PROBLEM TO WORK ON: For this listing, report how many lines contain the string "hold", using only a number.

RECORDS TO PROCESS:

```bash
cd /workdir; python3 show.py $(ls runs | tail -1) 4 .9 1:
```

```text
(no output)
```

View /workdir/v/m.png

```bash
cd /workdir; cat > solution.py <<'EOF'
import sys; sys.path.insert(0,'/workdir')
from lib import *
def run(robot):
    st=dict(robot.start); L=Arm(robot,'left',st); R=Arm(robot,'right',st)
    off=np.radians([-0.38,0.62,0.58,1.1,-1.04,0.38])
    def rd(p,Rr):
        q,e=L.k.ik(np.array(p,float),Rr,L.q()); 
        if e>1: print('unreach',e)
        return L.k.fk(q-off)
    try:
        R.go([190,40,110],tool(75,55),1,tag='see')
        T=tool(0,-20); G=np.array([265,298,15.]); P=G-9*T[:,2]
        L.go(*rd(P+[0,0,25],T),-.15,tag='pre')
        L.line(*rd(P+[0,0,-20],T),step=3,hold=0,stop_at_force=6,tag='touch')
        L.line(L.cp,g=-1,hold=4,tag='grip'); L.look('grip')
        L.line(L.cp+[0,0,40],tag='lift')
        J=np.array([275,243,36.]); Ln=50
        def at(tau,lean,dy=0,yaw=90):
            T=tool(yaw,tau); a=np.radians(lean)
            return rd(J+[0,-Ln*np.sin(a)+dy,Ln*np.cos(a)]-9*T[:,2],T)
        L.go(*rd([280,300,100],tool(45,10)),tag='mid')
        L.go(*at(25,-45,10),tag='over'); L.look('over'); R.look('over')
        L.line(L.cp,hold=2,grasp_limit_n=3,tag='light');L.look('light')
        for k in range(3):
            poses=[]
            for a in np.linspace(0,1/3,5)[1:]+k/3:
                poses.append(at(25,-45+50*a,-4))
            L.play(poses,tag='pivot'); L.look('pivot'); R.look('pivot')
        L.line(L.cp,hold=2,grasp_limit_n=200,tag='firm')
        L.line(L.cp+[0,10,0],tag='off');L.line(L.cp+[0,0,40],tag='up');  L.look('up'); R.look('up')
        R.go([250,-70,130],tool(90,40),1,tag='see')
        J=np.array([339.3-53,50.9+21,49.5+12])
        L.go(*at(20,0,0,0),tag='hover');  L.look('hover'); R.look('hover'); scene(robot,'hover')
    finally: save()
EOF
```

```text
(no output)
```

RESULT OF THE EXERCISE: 4